I glanced up during my effort and found he was on his feet, making himself and his injuries fully visible.

He was shredded, as if he’d been skinned alive.

Instantly, my stomach knotted, sickened by the damage done to him.

“No…” I whispered. My voice was distant, hollow but the anguish was almost palpable.

He didn’t address me immediately, remaining stunningly composed as he stepped backwards over a body, away from me. Still fighting off the surreal sight of him, I didn’t immediately register that he was still holding up his hand to ward me off.

“Stay back,” he repeated.

He was bloody, soaked in it. But he wasn’t concerned I’d run and embrace him. He wasn’t worried about the Infected’s blood covering him. There was something else on his mind.

In a disturbing change of course, he stopped and stood up straight before commanding in a steady tone, “Kennedy, take aim at me.”

Take aim at me…
His words rolled through my head. I tried to grasp their meaning but I couldn’t.

“What?” I said, stepping forward.

“Stop!” he shouted, forceful enough to make me obey.

“The rifle,” he said. “Aim the muzzle at me.”

“What?”

“You heard me. Do it.”

My eyes widened. I swallowed. “No…”

“Do it!”

“NO!”

Suddenly, he came at me, crossing the space between us so quickly I didn’t have time to take a breath. His fingers wrapped around the muzzle. Then it was lifting in my arms, stopping where he placed it…with the opening at his forehead.

Every fiber of my being contracted.

This wasn’t right. It opposed everything trained or innately bred within me. One of the three rules in firearms was to never, ever point the muzzle at anything you don’t want to destroy. I wouldn’t, I couldn’t destroy him. Yet here he was, positioning the weapon at his head.

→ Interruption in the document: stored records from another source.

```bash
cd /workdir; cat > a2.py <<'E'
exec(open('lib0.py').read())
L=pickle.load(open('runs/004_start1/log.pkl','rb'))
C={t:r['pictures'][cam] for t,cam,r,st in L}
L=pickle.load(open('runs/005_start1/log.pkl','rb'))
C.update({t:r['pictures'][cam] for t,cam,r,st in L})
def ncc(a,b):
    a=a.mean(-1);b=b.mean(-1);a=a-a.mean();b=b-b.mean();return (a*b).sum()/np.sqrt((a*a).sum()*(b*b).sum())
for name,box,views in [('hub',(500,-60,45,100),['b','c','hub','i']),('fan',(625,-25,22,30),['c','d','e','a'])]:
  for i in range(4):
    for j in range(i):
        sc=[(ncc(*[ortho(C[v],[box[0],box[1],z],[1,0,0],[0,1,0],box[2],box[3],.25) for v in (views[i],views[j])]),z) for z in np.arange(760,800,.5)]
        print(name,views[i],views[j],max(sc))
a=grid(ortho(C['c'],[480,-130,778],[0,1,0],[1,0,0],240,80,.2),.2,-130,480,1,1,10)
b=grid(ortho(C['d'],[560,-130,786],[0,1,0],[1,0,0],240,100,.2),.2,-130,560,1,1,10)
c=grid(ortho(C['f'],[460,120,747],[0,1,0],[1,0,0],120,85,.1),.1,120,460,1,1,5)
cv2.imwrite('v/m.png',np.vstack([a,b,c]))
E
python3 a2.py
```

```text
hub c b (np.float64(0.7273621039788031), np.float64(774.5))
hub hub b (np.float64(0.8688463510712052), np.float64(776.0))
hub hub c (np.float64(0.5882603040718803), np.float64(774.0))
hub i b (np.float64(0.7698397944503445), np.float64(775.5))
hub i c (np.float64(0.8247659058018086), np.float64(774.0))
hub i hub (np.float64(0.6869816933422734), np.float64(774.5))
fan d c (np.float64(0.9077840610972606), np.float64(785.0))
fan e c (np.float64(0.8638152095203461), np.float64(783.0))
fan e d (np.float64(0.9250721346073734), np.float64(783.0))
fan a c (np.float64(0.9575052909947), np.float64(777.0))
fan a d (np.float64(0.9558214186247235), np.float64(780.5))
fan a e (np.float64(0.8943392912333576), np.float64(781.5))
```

“No, Harrison!” I tried to pull away, astutely conscious that my finger was clear of the trigger guard, but he and all his strength drew it back. “Stop, damn it!”

The fury in his eyes was what ended the struggle. A single glimpse of it told me that he wasn’t playing and wouldn’t yield. He was lethally serious and he was going to keep that muzzle on him whether it was by my hand or his own.

My instinct was to release the gun, to let him have it. But I hesitated because I wasn’t entirely sure he wouldn’t pull the trigger on himself. The question that haunted me as we stared each other down along the length of the barrel was…
why?

“What are you doing, Harrison?”

His lips pinched closed.

“Why are you doing this?”

A soft, quiet voice behind me answered for him. “He thinks he’s infected.”

“Tell him that he’s not, Mei.”

“He won’t believe me.”

“You’re not infected, Harrison.”

His nostrils flared but he maintained his stance, never wavering in his stare or removing his fingers from the barrel.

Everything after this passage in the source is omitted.